The fluidized bed pyrolysis of bitumen-impregnated sandstone from the tar sand deposits of Utah

The influence of process operating variables on the product distribution and yields for the pyrolysis of bitumen-impregnated sandstone in a fluidized-bed reactor have been investigated in both laboratory (11/2 inch diameter) and pilot-scale (4 1/2 inch diameter) reactors. The quality of the liquid products has also been determined and related to the process operating variables. The process variables investigated included pyrolysis reactor temperature, sand retention time in the pyrolysis zone of the reactor, the fluidizing gas velocity, and the average feed-sand particle size. The ranges of the variables were as follows: temperature 698-973 K (425-700°C), feed sand retention time 15-35 minutes, fluidizing gas velocity one to four times the minimum fluidization velocity, and feed sand particle sizes from 359 micron up to 1/2 inch. In the case of the bench scale experiments, the reactor pressure and feed sand particle size were constant; the reactor pressure was maintained at atmospheric pressure and the average feed sand particle size was 359 microns.

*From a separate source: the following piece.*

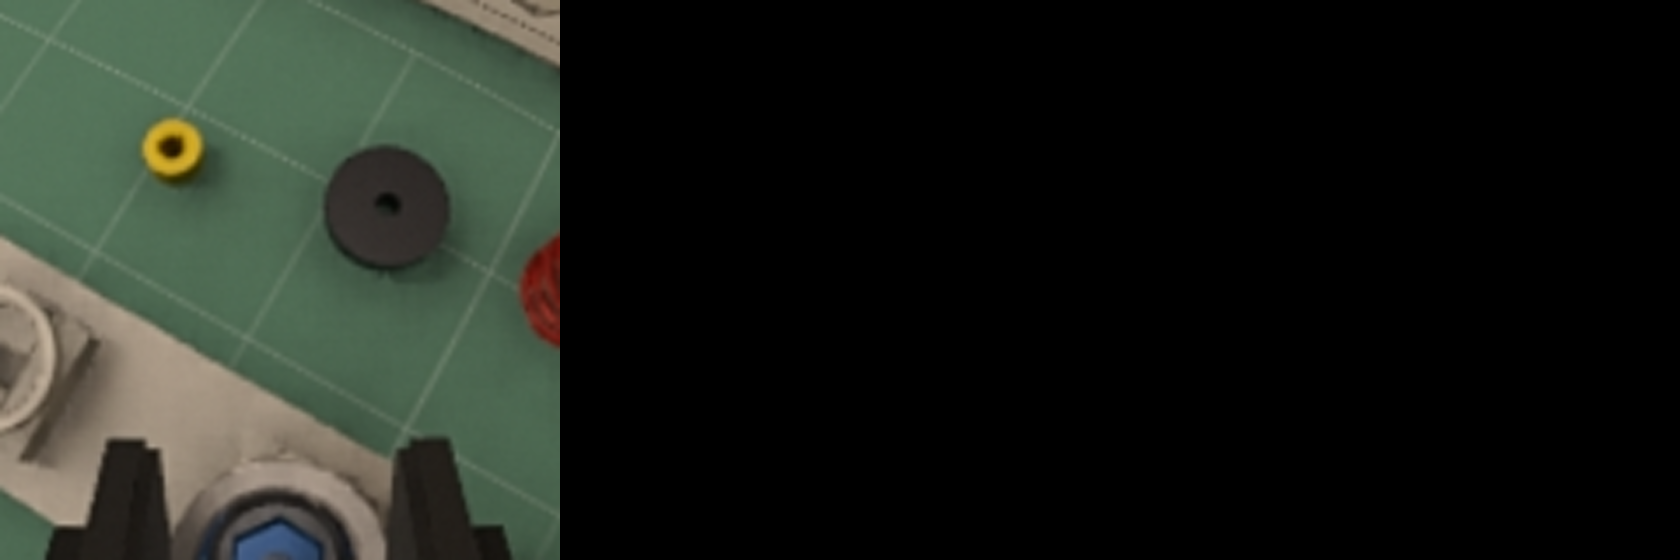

In the pilot-scale experiments the feed sand particle size varied from 359 microns up to 1/2 inch. A variety of physical, chemical, and spectroscopic analyses was used to characterize the native bitumens and the bitumen-derived hydrocarbon liquids produced in the fluidized bed pyrolysis experiments. The Utah tar sand deposits investigated included Sunnyside, Whiterocks, PR Spring, Tar Sand Triangle, Circle Cliffs, and Asphalt Ridge. The sand retention time appeared to be the most significant variable affecting the product distribution and yield of the bitumen-derived hydrocarbon liquid, whereas the fluidizing gas velocity had little effect on the product distribution, yields, and liquid product quality for the range of values- studies. The liquid product yield increased with decreasing sand retention time; however, the yield of the carbonaceous residue on the sand was insensitive to changes in sand retention time. The gas yield increased with increasing temperature while the liquid yield decreased. The coke yield decreased as the reactor temperature increased up to 723 K and remained constant as the reactor temperature increased above 723 K. The liquid product quality and yield pattern indicated that the optimum operating conditions should be those approximating visbreaking rather than coking. The unusual nature of the Circle Cliffs tar sand will also be discussed.